In the next sequence, we see Jen strutting about the villa in a red bikini bottom and pink cutoff T-shirt, imprinted with the slogan “I ❤️ L.A.” The camera virtually fondles her buttocks as she walks jauntily about the villa, still not having spoken. Her first utterance is a gasp as she bites sensuously into an apple, then turns to look outside and is surprised to see an armed man looking at her through the glass wall. Then a second armed man arrives, and Jen calls out for Richard, finally speaking for the first time in the film. Richard walks in, sees the men, and is clearly exasperated, but not alarmed. The men, of course, are Stan and Dimitri. He introduces the young woman to them, in English: “Jennifer. Just a friend.” Stan and Dimitri exchange glances that suggest they know just what kind of friend she is. Richard introduces Stan and Dimitri as “my associates,” at which Jen smiles at them and says, “Hi.” Her first actual word in the film, more than eight minutes in, is a mere platitude. Then finally she speaks in sentences, though still ones with little content: “I’ll leave you guys to it. I’m gonna go take a shower.” As she walks away, the camera clearly assumes the gaze of Dimitri and Stan as they stare at her receding ass, no doubt imagining what she is going to look like in that shower. And she knows it.
Now that Jen has finally spoken, we realize that she speaks essentially unaccented American English, though there might be just a hint of an unidentifiable accent there, and there are other hints in the film that she is not from America, preserving the indistinct geographical indications of the film[ii]. For example, she indicates later in the film that her dream is to fly away to Los Angeles, because “everything is possible there. Everything goes faster. And you can be noticed in no time.” It is clear that she wears the T-shirt, not to indicate that she is from L.A., but to indicate that L.A. is her dream locale, and that she hopes to go there to “get noticed,” as so many young women—like Naomi Watts’s[iii] young Betty at the beginning of David Lynch’s Mulholland Drive (2001)—have headed there in the hope of being discovered. That the film is roughly half in English and half in French also reinforces the fable-like quality of the film, joining with the nonspecific nature of the characters’ names to contribute to the sense that this film is not taking place within the reality of any particular national or cultural setting. It should be noted, though, that the three men speak almost exclusively in French among themselves, even in front of Jen, suggesting their lack of regard for the young woman, who appears to understand only English—which all of the men are perfectly capable of speaking.[iv]

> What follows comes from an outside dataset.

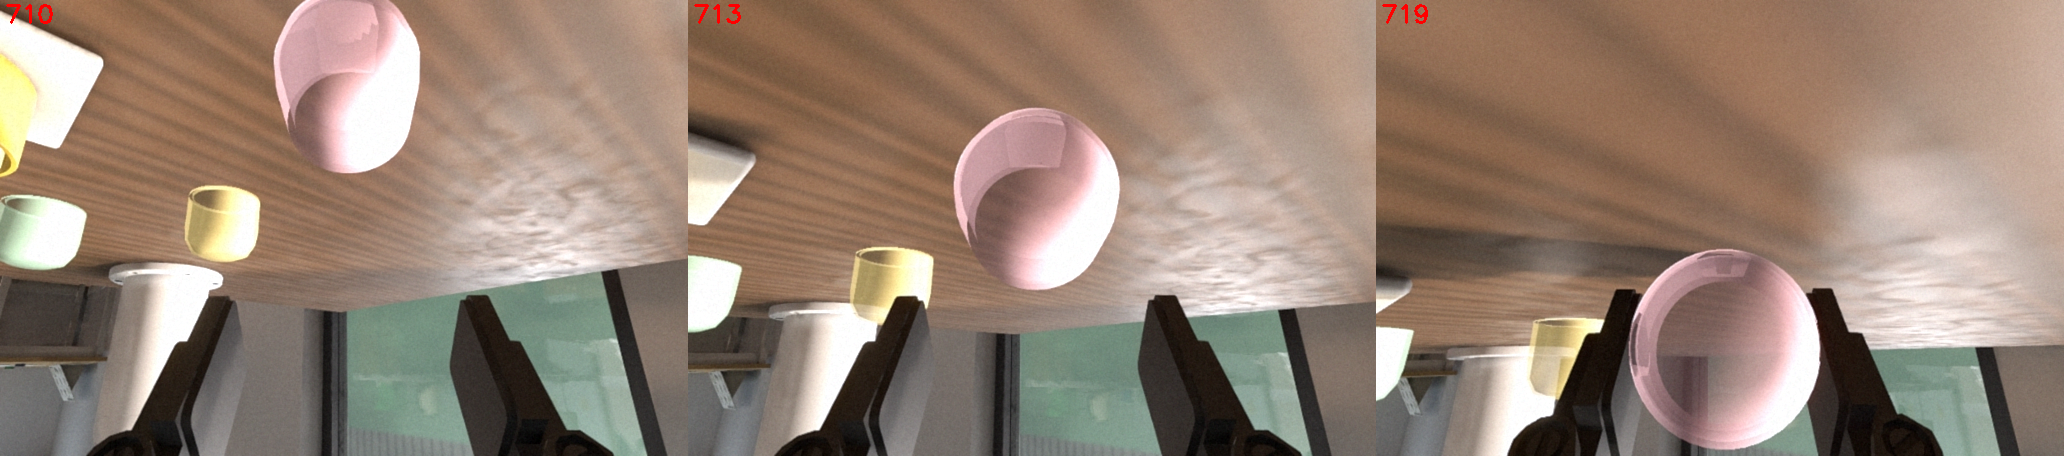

The nonspecific geography of this film, by the way, is perfectly appropriate and has a thematic function: the film is not set within any particular geographic milieu but is instead set within the world of contemporary consumer capitalism. That world, at this point, is entirely global. Jen’s early objectification can be taken as a comment on patriarchal attitudes toward women—attitudes that go back even further than the Roman gladiators. But her portrayal also has a specifically consumerist slant, especially given her surroundings in the luxurious villa, where she becomes just one more element of the expensive décor. Perhaps it is not surprising, then, that Stan ultimately rapes her. He does not regard her as a person, but as a thing; and, within the ideology of consumerism, things are to be desired and then possessed.
Whether or not Jen means to imply that she hopes to become an actress in L.A., it is clear that she likes to be noticed. And she makes very sure that all three men do notice her as she flounces about the villa for the next ten minutes or so. The camera does its part, lingering on her scantily-clad body as if mimicking the gazes of the men. It should be emphasized that there is nothing in the least bit slutty about the way Jen carries herself during this segment of the film. Jen trusts Richard and is comfortable with him; she is also happy to be on display for his friends, assuming that Richard will be pleased and proud to have his friends see his prize possession. It is clear at this point that, while Jen might be a sexually experienced would-be homewrecker, she is also quite innocent. She knows men like to look at her, but she does not fully realize what is behind those looks. She will receive a rude awakening soon enough.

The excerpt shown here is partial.